As a school, if we are teachers of history, we are committed to anti-bias education that anchors our work with children. You will hear from our associate principals about more specific work taking place in each division, but I have been so happy and heartened to see organic activities being started by students that help each other learn from and appreciate each other, and see how they want to work together to create a safe school for each other and a safer world for all.
This pandemic has not made life any easier for any of us these past two years, and COVID has revealed how crucial JEDI work is for our school, an American one in Taiwan. Our community is split on how it views health and safety and how people view getting sick, and it has definitely been split in opinion on how Taiwan has handled the pandemic and how it has affected education. I have seen opinions have been split down nationality and cultural lines, and whether people consider Taiwan their home. This gives us a huge opportunity in pushing forth in our work with JEDI to allow for further understanding of different voices and opinions, a life skill that we will all need in a constantly changing world.
5. We all get a choice to focus on creating good instead of just critiquing what's bad in our world.
There was a recent opinion piece in the NYTimes that has stuck with me, and I'd like to share it with all of you. The title of the piece is “What I want my kids to learn about American Racism” by a South Asian immigrant father of two American-born teenagers. The father is the founder and president of Interfaith America, a nonprofit organization that promotes cooperation among people of different religions based in Chicago.

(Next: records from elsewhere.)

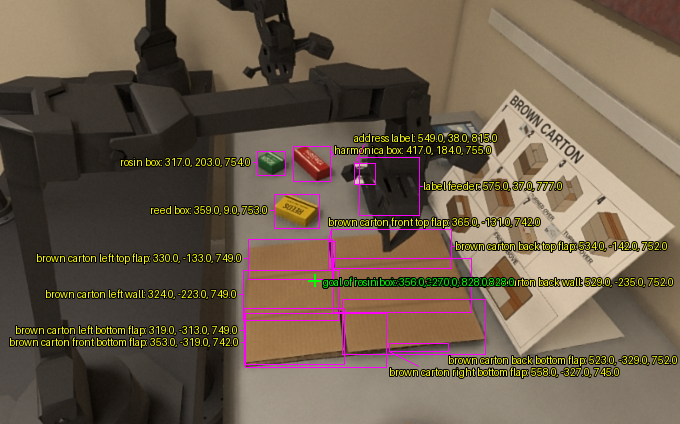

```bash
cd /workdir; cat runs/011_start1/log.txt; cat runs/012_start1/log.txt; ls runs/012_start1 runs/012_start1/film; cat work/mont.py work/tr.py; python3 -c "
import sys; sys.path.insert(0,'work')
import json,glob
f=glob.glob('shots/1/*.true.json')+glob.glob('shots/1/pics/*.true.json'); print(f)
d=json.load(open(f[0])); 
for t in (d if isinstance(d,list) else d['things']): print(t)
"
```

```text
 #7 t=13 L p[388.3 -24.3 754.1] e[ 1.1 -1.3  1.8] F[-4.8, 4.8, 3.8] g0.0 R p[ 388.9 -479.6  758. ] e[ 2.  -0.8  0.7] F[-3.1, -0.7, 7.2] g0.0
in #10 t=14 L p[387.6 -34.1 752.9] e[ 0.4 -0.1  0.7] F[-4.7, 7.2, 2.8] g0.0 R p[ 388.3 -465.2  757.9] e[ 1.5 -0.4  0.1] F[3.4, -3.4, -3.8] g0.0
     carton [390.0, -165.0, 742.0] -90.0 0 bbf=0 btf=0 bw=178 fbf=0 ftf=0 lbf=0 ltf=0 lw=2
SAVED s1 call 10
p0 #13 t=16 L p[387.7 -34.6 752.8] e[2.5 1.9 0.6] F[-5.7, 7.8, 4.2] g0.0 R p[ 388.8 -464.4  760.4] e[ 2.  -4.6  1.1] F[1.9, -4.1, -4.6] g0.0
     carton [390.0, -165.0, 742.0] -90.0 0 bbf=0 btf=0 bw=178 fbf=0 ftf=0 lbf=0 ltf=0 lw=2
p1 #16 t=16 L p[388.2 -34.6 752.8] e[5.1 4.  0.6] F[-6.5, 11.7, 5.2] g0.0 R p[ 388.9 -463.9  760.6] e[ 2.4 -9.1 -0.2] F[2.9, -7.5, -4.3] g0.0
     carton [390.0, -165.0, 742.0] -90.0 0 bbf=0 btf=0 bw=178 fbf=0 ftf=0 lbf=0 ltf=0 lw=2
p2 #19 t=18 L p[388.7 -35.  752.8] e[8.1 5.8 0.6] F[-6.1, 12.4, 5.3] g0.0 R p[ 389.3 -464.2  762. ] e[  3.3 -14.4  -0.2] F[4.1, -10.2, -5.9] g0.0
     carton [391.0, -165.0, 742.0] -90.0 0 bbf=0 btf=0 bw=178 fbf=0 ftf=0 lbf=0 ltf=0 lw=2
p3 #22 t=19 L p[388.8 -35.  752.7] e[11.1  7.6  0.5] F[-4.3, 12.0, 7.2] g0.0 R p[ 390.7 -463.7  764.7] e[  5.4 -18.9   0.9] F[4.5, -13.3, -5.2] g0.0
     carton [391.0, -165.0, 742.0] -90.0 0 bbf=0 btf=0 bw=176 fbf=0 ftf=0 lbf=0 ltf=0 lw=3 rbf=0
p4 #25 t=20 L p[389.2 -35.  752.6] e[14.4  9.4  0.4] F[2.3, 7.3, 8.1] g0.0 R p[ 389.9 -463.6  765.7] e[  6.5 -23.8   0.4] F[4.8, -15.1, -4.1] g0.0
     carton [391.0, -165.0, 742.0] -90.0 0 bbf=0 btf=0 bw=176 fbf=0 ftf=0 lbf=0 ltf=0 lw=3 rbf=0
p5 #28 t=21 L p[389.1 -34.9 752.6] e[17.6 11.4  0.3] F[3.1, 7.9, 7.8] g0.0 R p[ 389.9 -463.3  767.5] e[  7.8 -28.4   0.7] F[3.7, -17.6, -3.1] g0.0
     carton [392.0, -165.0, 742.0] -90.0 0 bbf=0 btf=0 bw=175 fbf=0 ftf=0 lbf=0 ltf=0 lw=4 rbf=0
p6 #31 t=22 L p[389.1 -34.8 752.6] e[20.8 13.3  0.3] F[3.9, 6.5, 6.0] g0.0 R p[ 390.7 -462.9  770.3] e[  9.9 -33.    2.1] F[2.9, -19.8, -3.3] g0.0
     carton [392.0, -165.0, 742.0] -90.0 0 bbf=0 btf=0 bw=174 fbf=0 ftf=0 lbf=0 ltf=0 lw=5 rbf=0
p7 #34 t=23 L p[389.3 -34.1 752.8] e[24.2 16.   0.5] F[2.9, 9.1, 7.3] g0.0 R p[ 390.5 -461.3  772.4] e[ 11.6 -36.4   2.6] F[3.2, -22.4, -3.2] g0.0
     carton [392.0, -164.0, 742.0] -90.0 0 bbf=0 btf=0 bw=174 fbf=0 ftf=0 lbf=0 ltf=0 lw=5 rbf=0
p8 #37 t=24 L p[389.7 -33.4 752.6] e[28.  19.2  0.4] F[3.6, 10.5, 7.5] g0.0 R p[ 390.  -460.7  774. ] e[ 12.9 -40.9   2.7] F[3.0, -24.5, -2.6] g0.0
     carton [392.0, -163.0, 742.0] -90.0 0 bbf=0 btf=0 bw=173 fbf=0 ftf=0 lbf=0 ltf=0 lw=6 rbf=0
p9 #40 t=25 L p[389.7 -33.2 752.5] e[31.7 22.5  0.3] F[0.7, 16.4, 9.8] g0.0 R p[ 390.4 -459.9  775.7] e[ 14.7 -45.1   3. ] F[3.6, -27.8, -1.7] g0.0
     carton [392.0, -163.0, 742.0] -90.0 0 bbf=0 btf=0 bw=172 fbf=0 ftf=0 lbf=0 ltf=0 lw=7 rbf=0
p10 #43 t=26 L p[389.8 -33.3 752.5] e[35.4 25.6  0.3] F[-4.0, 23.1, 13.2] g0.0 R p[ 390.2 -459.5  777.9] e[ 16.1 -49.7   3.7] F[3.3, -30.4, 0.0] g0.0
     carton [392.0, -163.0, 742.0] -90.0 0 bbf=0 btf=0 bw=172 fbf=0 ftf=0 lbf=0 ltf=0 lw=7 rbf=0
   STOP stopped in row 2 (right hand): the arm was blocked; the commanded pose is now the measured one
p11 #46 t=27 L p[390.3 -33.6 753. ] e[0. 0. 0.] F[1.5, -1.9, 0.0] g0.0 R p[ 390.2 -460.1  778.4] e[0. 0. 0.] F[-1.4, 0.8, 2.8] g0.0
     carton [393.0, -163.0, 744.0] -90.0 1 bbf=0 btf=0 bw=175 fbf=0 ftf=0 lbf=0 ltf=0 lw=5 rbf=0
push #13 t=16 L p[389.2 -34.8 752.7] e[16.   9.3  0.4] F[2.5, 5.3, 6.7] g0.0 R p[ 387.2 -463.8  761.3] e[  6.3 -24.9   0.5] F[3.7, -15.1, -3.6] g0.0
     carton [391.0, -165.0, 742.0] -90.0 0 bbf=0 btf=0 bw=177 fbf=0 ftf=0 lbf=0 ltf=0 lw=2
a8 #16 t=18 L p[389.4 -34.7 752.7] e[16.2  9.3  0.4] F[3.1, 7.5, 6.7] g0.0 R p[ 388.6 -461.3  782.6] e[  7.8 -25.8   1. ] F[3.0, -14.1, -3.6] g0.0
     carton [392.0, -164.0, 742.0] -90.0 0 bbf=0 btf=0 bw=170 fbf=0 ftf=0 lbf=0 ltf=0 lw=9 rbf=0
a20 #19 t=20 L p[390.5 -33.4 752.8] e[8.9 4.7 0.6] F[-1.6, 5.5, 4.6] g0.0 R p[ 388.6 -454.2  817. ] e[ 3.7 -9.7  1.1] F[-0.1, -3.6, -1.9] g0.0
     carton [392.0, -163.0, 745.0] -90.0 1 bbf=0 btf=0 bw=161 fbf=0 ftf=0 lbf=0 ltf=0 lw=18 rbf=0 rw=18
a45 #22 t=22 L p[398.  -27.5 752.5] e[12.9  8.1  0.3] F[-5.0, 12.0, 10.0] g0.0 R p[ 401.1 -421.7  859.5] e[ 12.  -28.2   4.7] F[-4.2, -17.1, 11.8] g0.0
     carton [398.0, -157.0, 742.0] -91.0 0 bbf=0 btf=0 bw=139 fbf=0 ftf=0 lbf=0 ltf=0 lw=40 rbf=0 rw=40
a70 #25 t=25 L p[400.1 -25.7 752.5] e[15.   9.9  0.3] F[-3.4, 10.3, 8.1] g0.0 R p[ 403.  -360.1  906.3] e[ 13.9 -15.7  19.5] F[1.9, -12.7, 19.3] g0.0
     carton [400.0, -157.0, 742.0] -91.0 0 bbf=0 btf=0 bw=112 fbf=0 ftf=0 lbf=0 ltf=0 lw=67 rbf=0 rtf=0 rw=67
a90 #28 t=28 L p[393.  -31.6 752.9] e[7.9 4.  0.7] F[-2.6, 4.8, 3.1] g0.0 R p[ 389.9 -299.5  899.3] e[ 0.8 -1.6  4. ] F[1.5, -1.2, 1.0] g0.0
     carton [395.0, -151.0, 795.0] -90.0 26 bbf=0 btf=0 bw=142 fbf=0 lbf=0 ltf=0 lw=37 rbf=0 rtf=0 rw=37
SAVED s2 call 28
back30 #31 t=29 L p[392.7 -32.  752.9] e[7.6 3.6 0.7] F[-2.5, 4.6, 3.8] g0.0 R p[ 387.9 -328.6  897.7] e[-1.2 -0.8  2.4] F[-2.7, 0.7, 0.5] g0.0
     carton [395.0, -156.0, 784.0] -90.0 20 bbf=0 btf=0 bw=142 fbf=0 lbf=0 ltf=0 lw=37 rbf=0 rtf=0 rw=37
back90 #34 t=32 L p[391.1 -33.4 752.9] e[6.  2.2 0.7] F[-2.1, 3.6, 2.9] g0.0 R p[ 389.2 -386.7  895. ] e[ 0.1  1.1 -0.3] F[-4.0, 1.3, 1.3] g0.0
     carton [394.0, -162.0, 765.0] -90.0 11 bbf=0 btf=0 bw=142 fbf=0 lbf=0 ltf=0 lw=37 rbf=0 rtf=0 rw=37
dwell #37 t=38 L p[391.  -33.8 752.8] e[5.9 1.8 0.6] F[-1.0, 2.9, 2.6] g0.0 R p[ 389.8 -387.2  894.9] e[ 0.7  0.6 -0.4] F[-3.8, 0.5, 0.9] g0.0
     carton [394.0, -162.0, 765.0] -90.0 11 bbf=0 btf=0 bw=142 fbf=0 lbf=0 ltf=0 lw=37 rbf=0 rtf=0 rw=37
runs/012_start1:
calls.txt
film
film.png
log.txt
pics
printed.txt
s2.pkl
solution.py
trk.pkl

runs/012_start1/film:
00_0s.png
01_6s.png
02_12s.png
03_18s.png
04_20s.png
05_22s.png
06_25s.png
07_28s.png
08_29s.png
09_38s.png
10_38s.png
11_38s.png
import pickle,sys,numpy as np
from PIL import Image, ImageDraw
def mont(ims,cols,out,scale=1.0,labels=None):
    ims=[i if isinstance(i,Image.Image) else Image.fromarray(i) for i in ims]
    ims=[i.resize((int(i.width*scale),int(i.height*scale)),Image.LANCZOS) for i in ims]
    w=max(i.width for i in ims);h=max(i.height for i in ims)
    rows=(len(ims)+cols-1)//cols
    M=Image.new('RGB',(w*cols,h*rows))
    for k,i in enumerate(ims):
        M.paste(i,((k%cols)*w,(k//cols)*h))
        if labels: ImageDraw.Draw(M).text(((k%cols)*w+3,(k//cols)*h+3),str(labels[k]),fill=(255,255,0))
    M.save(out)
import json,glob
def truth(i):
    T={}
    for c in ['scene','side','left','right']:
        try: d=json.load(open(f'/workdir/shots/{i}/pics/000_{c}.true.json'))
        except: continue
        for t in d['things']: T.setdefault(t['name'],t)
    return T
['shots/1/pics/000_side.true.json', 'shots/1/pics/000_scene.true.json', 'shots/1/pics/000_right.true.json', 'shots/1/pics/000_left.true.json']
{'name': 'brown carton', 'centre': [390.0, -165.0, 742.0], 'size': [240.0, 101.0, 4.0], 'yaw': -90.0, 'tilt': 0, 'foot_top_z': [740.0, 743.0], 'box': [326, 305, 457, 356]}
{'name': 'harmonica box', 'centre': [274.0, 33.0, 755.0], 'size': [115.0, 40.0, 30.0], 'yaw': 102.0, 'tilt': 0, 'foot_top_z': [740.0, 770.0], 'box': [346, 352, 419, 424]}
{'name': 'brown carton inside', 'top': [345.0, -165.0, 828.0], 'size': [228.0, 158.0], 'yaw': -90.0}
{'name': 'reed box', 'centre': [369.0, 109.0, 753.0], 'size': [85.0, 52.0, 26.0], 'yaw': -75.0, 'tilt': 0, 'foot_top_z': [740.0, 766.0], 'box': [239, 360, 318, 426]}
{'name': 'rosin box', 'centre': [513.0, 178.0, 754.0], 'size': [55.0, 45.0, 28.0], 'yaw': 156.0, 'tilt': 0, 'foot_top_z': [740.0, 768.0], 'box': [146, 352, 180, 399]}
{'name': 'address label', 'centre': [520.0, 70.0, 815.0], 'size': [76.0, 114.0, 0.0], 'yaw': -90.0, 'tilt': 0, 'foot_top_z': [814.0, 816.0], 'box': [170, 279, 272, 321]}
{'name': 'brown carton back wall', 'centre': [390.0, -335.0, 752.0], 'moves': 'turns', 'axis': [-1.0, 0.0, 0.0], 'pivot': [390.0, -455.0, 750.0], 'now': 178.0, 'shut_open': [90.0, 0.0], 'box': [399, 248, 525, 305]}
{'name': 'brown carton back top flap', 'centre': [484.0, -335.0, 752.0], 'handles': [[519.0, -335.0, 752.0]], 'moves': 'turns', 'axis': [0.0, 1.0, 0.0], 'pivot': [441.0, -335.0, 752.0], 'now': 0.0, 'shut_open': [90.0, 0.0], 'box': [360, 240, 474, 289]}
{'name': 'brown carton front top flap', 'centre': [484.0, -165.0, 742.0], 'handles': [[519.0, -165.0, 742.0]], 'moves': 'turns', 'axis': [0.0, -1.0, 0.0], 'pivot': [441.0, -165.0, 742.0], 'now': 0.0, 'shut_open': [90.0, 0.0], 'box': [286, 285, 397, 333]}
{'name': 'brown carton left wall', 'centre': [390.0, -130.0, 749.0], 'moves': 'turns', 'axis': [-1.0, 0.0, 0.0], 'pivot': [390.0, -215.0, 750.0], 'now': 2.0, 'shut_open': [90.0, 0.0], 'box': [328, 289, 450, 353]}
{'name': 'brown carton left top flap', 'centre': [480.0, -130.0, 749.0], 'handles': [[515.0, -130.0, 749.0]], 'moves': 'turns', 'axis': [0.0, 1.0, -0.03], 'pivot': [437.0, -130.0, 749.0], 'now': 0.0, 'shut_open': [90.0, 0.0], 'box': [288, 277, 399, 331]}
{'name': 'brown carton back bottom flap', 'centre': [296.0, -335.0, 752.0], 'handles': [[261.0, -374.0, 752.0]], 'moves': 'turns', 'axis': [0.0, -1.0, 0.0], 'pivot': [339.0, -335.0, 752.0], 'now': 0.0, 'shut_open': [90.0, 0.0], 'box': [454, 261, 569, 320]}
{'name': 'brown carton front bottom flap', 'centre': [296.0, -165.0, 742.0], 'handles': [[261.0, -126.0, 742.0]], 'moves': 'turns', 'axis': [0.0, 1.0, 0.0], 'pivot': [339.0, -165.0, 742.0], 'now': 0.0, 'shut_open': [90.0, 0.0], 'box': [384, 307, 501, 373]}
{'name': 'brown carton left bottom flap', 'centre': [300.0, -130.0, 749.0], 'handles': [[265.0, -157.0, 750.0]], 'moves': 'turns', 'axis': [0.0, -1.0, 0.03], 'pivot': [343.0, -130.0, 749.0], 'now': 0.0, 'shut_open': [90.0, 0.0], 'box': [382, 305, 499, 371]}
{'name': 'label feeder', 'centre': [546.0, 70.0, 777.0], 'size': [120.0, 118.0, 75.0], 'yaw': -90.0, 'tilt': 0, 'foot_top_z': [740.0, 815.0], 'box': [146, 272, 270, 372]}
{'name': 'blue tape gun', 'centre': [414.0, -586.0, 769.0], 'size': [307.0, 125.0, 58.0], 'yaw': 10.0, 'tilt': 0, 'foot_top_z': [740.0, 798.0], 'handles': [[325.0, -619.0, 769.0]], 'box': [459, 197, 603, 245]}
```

He ends his essay with a powerful quote that has shaped my understanding of everything that has happened at TAS this year - and everything that I want for our community in the future:
“I want my two sons to understand that responsible citizenship in a diverse democracy is not principally about noticing what’s bad; it’s about constructing what’s good. You need to defeat the things you do not love by building the things you do.”
As your Head of School, I want our entire school community to work together, to build things up not just tear things down. I want us to be united, not divided.
It is a continued honor to be able to lead this school and to see your children thrive. I send you best wishes for a happy and restful summer break and look forward to opening the 2022-23 school year on time and live, in-person on Wednesday, August 10.